Karen Ansara and Brian Concannon, International Human Rights Funders Group

November 2, 2016

Hurricane Matthew’s devastation in Haiti provides both a historic opportunity and a daunting challenge to funders who care about human rights. We have the opportunity to help the world do a better job this time–to learn lessons from the response to Haiti’s 2010 earthquake and other disasters, and ensure more concrete, sustainable interventions. We can achieve this by insisting on a human rights-based approach in our own grantmaking and by leveraging our experience to encourage improvements in the larger disaster and recovery response by governments, NGOs and individuals.

Hurricane Matthew struck Haiti on October 4, 2016 with 145 mile-per-hour winds and 20 inches of rain. It destroyed buildings and crops–over 80% of both in many areas—as well as roads and bridges. An estimated 1,000 people died. Haiti’s death toll will likely continue to rise: on October 18 the Haitian Ministry of Health reported 2,189 suspected cases of cholera since the hurricane and an 85% increase in daily reported cholera cases.

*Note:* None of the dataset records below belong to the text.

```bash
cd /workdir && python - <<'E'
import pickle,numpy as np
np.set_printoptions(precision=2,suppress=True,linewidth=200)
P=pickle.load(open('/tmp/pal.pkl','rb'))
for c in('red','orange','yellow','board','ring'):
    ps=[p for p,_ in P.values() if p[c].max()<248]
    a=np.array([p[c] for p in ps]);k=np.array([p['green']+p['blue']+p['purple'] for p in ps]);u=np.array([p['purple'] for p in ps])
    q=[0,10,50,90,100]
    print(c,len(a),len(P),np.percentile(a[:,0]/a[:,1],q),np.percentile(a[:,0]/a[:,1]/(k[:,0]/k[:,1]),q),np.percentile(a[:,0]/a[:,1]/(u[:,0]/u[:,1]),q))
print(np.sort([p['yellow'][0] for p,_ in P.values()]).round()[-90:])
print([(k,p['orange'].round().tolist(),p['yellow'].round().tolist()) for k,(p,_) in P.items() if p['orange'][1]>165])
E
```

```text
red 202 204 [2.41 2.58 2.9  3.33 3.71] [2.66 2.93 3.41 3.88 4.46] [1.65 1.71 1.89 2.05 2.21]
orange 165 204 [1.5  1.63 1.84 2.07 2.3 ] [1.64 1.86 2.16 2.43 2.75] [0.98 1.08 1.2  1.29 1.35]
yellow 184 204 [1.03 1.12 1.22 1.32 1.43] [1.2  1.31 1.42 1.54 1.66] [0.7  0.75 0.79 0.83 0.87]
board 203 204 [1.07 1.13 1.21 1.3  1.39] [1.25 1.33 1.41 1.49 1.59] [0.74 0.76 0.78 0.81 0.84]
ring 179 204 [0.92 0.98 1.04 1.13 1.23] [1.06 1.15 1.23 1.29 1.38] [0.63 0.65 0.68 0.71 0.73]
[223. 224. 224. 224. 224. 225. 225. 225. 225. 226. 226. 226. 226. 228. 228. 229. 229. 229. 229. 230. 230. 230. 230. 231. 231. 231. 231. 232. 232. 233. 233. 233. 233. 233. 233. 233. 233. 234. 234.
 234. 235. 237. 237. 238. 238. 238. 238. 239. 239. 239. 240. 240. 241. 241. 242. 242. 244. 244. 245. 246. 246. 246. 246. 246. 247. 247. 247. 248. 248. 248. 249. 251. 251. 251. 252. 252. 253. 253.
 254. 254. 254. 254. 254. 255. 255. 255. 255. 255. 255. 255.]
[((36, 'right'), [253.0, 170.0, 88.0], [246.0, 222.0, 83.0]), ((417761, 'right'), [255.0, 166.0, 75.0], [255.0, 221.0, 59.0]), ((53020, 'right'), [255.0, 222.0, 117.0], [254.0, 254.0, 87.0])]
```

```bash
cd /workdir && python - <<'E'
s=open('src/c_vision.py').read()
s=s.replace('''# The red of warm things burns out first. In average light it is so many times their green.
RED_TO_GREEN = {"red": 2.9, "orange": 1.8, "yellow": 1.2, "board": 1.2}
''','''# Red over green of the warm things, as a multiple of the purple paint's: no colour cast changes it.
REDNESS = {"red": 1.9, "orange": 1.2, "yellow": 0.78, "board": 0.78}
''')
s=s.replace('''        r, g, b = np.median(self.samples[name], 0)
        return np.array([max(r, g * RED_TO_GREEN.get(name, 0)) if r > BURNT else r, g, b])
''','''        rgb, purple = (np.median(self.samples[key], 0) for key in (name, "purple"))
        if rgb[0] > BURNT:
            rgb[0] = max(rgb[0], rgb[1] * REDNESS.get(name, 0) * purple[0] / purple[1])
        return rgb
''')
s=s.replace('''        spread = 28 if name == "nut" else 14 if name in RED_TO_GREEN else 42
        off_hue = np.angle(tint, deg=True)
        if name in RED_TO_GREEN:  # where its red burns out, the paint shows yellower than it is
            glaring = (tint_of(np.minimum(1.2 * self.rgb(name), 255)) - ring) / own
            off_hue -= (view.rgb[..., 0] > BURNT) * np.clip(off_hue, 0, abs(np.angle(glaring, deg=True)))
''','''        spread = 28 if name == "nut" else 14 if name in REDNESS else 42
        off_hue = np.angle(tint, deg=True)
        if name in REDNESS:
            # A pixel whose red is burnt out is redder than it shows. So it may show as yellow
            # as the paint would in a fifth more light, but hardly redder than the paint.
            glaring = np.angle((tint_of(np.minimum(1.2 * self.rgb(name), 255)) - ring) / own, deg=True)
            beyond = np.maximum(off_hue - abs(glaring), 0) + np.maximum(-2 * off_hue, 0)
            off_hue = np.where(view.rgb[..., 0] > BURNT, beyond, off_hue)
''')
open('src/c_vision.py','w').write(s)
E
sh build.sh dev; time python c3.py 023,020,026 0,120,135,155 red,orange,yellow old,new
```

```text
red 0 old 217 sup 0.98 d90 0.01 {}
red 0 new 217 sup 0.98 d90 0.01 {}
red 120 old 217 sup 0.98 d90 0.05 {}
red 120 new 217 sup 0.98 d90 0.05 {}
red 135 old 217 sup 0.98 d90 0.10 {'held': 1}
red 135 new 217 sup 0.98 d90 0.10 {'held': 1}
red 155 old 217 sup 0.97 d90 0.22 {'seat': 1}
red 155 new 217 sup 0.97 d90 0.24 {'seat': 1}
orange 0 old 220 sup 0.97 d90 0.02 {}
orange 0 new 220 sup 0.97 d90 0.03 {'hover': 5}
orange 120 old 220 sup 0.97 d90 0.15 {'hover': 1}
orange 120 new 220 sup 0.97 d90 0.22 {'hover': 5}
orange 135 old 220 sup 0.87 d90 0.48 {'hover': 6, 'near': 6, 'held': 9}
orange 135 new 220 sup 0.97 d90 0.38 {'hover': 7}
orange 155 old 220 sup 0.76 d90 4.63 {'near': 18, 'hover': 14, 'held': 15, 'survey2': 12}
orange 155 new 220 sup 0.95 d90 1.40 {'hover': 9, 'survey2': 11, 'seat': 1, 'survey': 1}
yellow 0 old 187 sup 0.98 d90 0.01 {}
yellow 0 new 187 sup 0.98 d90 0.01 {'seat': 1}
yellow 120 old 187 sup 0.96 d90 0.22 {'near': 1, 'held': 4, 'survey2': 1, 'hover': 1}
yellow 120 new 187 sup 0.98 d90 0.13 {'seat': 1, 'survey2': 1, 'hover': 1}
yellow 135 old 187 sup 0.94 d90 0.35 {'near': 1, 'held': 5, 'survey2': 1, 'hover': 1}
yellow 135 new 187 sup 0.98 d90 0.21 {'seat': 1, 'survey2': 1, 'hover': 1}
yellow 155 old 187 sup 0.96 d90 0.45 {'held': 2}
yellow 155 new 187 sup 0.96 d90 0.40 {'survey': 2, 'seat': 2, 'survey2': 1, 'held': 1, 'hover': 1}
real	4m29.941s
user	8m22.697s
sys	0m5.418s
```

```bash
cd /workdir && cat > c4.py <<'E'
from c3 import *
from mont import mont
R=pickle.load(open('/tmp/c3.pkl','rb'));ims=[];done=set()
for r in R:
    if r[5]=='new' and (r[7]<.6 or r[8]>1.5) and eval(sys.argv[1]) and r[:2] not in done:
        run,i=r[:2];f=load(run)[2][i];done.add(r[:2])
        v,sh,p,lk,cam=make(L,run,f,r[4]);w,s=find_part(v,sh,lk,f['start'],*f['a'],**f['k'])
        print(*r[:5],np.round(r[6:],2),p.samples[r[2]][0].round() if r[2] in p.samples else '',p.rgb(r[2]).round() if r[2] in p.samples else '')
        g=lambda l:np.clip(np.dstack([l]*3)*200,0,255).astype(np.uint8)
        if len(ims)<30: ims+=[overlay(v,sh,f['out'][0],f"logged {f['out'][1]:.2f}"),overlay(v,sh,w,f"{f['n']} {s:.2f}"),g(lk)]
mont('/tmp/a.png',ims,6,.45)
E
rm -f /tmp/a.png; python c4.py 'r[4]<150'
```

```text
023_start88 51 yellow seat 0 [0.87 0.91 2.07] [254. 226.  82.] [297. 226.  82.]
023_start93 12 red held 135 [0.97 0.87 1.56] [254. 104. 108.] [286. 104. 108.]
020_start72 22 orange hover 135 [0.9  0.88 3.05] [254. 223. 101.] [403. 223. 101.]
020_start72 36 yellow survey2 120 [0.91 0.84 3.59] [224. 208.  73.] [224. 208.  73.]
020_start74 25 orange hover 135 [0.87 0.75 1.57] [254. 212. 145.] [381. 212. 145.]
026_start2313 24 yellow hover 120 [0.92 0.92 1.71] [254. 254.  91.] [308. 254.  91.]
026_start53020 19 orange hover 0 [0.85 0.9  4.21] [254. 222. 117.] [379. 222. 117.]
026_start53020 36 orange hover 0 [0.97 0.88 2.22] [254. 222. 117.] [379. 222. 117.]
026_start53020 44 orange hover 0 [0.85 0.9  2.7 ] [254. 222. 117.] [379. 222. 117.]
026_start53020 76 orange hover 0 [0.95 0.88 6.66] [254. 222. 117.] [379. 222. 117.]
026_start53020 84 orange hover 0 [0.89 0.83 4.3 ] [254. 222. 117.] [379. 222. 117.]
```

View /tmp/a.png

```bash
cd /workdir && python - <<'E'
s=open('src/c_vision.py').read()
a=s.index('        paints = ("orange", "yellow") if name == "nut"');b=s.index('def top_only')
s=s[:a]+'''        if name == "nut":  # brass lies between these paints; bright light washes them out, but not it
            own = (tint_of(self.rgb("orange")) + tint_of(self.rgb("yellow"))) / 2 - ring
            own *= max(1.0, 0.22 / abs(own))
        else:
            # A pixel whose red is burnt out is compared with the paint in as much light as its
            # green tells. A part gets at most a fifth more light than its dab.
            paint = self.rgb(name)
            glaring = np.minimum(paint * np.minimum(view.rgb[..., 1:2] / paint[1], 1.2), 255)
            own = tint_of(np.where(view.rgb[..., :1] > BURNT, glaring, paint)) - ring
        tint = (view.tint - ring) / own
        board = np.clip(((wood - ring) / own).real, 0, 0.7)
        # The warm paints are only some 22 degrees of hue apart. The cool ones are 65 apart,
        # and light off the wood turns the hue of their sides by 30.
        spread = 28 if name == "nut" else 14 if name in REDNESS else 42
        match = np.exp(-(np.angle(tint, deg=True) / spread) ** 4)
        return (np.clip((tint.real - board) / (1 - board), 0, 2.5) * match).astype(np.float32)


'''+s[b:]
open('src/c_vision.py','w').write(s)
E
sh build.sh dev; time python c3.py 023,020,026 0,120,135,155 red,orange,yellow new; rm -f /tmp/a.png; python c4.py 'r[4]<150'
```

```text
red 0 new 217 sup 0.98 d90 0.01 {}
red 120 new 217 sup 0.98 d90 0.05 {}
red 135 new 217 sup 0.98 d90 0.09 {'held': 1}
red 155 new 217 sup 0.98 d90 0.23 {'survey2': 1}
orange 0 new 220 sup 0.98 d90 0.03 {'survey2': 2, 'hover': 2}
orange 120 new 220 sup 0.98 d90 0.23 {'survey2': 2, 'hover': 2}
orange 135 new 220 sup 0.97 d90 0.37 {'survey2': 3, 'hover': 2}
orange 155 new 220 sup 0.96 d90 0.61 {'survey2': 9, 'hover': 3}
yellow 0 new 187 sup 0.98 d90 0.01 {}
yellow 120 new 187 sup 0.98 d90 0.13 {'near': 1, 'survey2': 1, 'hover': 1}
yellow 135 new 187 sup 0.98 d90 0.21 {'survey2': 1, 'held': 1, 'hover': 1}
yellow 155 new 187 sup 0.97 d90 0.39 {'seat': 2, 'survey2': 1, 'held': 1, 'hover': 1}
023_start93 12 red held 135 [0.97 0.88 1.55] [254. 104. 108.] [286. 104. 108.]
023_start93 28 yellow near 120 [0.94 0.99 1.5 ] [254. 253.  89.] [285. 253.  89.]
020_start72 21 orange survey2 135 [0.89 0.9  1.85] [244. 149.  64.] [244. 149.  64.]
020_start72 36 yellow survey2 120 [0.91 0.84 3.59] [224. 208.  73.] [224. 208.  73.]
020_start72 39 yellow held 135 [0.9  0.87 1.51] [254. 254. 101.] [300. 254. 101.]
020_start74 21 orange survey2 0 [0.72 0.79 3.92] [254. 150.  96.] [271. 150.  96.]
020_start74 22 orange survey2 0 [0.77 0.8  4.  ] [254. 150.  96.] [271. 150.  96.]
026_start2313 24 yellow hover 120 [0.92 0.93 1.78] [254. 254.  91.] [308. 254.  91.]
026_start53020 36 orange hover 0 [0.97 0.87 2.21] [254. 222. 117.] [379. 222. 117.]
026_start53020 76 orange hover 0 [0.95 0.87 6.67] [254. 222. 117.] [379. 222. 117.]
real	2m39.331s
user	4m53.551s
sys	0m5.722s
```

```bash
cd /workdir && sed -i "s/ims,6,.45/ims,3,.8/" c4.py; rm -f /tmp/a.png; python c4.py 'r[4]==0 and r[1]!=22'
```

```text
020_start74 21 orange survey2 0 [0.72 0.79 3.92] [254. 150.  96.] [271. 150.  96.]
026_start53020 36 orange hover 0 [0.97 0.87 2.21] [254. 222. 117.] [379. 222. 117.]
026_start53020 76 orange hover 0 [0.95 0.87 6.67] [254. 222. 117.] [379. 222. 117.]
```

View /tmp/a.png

The human rights-based approach, established in international law, recommends that response initiatives:

  • -Prioritize capacity-building of the host state and civil society;
  • -Ensure participation of the target population in design and execution;
  • -Practice transparency by making information about the intervention accessible to the community;
  • -Ensure accountability to the target communities and country; and,
  • -Insist on non-discrimination, with particular attention to marginalized groups such as women and people with disabilities.